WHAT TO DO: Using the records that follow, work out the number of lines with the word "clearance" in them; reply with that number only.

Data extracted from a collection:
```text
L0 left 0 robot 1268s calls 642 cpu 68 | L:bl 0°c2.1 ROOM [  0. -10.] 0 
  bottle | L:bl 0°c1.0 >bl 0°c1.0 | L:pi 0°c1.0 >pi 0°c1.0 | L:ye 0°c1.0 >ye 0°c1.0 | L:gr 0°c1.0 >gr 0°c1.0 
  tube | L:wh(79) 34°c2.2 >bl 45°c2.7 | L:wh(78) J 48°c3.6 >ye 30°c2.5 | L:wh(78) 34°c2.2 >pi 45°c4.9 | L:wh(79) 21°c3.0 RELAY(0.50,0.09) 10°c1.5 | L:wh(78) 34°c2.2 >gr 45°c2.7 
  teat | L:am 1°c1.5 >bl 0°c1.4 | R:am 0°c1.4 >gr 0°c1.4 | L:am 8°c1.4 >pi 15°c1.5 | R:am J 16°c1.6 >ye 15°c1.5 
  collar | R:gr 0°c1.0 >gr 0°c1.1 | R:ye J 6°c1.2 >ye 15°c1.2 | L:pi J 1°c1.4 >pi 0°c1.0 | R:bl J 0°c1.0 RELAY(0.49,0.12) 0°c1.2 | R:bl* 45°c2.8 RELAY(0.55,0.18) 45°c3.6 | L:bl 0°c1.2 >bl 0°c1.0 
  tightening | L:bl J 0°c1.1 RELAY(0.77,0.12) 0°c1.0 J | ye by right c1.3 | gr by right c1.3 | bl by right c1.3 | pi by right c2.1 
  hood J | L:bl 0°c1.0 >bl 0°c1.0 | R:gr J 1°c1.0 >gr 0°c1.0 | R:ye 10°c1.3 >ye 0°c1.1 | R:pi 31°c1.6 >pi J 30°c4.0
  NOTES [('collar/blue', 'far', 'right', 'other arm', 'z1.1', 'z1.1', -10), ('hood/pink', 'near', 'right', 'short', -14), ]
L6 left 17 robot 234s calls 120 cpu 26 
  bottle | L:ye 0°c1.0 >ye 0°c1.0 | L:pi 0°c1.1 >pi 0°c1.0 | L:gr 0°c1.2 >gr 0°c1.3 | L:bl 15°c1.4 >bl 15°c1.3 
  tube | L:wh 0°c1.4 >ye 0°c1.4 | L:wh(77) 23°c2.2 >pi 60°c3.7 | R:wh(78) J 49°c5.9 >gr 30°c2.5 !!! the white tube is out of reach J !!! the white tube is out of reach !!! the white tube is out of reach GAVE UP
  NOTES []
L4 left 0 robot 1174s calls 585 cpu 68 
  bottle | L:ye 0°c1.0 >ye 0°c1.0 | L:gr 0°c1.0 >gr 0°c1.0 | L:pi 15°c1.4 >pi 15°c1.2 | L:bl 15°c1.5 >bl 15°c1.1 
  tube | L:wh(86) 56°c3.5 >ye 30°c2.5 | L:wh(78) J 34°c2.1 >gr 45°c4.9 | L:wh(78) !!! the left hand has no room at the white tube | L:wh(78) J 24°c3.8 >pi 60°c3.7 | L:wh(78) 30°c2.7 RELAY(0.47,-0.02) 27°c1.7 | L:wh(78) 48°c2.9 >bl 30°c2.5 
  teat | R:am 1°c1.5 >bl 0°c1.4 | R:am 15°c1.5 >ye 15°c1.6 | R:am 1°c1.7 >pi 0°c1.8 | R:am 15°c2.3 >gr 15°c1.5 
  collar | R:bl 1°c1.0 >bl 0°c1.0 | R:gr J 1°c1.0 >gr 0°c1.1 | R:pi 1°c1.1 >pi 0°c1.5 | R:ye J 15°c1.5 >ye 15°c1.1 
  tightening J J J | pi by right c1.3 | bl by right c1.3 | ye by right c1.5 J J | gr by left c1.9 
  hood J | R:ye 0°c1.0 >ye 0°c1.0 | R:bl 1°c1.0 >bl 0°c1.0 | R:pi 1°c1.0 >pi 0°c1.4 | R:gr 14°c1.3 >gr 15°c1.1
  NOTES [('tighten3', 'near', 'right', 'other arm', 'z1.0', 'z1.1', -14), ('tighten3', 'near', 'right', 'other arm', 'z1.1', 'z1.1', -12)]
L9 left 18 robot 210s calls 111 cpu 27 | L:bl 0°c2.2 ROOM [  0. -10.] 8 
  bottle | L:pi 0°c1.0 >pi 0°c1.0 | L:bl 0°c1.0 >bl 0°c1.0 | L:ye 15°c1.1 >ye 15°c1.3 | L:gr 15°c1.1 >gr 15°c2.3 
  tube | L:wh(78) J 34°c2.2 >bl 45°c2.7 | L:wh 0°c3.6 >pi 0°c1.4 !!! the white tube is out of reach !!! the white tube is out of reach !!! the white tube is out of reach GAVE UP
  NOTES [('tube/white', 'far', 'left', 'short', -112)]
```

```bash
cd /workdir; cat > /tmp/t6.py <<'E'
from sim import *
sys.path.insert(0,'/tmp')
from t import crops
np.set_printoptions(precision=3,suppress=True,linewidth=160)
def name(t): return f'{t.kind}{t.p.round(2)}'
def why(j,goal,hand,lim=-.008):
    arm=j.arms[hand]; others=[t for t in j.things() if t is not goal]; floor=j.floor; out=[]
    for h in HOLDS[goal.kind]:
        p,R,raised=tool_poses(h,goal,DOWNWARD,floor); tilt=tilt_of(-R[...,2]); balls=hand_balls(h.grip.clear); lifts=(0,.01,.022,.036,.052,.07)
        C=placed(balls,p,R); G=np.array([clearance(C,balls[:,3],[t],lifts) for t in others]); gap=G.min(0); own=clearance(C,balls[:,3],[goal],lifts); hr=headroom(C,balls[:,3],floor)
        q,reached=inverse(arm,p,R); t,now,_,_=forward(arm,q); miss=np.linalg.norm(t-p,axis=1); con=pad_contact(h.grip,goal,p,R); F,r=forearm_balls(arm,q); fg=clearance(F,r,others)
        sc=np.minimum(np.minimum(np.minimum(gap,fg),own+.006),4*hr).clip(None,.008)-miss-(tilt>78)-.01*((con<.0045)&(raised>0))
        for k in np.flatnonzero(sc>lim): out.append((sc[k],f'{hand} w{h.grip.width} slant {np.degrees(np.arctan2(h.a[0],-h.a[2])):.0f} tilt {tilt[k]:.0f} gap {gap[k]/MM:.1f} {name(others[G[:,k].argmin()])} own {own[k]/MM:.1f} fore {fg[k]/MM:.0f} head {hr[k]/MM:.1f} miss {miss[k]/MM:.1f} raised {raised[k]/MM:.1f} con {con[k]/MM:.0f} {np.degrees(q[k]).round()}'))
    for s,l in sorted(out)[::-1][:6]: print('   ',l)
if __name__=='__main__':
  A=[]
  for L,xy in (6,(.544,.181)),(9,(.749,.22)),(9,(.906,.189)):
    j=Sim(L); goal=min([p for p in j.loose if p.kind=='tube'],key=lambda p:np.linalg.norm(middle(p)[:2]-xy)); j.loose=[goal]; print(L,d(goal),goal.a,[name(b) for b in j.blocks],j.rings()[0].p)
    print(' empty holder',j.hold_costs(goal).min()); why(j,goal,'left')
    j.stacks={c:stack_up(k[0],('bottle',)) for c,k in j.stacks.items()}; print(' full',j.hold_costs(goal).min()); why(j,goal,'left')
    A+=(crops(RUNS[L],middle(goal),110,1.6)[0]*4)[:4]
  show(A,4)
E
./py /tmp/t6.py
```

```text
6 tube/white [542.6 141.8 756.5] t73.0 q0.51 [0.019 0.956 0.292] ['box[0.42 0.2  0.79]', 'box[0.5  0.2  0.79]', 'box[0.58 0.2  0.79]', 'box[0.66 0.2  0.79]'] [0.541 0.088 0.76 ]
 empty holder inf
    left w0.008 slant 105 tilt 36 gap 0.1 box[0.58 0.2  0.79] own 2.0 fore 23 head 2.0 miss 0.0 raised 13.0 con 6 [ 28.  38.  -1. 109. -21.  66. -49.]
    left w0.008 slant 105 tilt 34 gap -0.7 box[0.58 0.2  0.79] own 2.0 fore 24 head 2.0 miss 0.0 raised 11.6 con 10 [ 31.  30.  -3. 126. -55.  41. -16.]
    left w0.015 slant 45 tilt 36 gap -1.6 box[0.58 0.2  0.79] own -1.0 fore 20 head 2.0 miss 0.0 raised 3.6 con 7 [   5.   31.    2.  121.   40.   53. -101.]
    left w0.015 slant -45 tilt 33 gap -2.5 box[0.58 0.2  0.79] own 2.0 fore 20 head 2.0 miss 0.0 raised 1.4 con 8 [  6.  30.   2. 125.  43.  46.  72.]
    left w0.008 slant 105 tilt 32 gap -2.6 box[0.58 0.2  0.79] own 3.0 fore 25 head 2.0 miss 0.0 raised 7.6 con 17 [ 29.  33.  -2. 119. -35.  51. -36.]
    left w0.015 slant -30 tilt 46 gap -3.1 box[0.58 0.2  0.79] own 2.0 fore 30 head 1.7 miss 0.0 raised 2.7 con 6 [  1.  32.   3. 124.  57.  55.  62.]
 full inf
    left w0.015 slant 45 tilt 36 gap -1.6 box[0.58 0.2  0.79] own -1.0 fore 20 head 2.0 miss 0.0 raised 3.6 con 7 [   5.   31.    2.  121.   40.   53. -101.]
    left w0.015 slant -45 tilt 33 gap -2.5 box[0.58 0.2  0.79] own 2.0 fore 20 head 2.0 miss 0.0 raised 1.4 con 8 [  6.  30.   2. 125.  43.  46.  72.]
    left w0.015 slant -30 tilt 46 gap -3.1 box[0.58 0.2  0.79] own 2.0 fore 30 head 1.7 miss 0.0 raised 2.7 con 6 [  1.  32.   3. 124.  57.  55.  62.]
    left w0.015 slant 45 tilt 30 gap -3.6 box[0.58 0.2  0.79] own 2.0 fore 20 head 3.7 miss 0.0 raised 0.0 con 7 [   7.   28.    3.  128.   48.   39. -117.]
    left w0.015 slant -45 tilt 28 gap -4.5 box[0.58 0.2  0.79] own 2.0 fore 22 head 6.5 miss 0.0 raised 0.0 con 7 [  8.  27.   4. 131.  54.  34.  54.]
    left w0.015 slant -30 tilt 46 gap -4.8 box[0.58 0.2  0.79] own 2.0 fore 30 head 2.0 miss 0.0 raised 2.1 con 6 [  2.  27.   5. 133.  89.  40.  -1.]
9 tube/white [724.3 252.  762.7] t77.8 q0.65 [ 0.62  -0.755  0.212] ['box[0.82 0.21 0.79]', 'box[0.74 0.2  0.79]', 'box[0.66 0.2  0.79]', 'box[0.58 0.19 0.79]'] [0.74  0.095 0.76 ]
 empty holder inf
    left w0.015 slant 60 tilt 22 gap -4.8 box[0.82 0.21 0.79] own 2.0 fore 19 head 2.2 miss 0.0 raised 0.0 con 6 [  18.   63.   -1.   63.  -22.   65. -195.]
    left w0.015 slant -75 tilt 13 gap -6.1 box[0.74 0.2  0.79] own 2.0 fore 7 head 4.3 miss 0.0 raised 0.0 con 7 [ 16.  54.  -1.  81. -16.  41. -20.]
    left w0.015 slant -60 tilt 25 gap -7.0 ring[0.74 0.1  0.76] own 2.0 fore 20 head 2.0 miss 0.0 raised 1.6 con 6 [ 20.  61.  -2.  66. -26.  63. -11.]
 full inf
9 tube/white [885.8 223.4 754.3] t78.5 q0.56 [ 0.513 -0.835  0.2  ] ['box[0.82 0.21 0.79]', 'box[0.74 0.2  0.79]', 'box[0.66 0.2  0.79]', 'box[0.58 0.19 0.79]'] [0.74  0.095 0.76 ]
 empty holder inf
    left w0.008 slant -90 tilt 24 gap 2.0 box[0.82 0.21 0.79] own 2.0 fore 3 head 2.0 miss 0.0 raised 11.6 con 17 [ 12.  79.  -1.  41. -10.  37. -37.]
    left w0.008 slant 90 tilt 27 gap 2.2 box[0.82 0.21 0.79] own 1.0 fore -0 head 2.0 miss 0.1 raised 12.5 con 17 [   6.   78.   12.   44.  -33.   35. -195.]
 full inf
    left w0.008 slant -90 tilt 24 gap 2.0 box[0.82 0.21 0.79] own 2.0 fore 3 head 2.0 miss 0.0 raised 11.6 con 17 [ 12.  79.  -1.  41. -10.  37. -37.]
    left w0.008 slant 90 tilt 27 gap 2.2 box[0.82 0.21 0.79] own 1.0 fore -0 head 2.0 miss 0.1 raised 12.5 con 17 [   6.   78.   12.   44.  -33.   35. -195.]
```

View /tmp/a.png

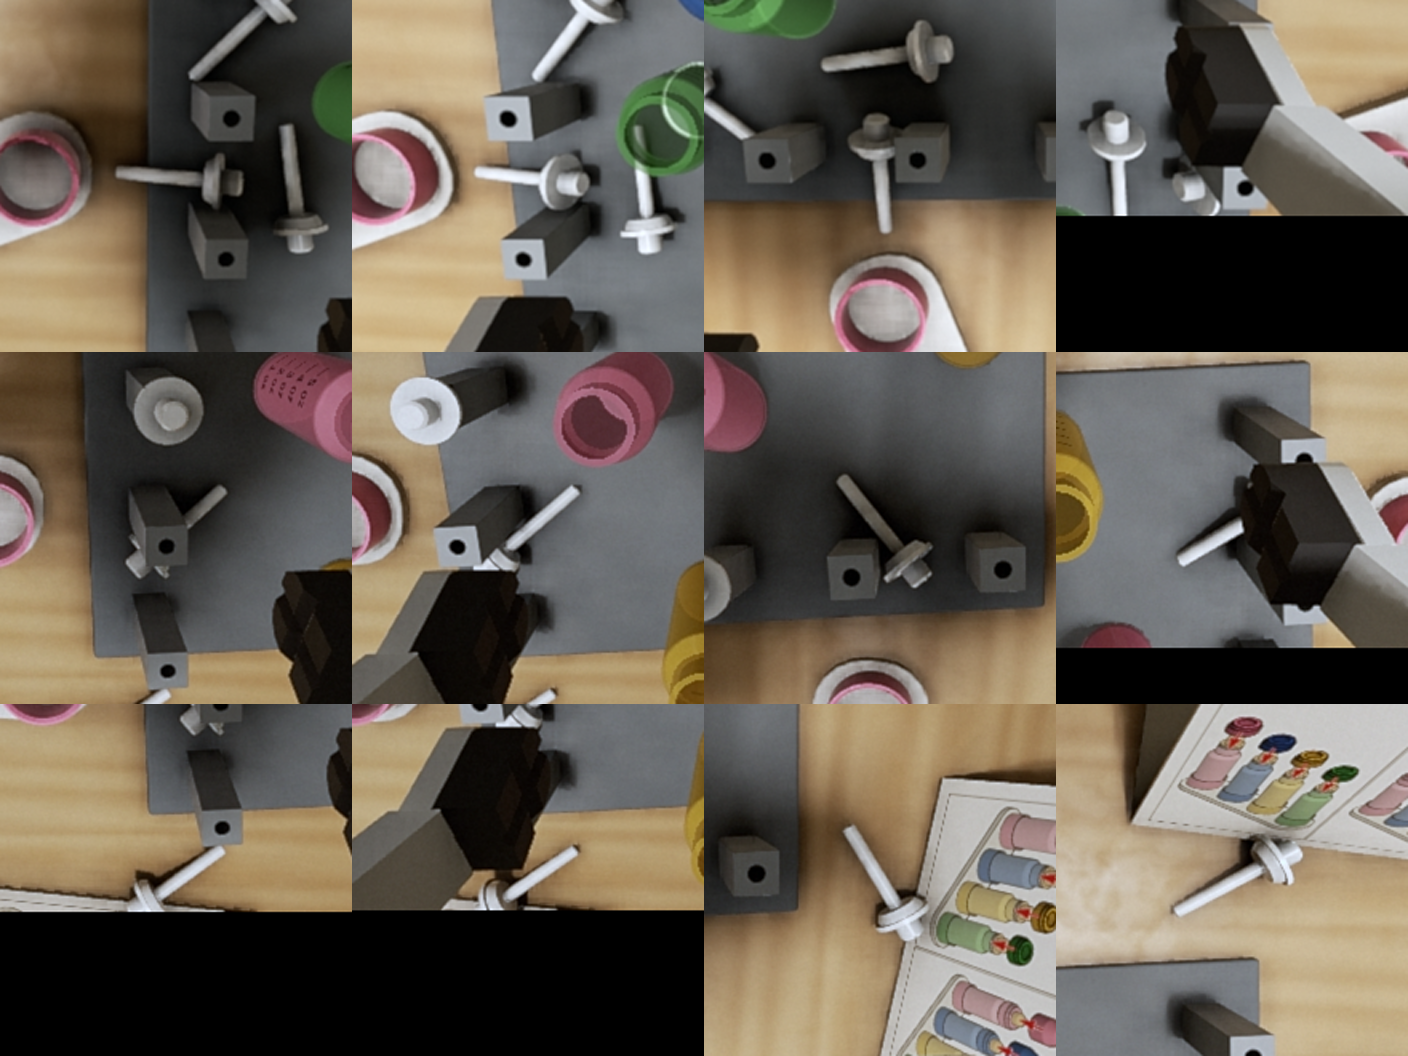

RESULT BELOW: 2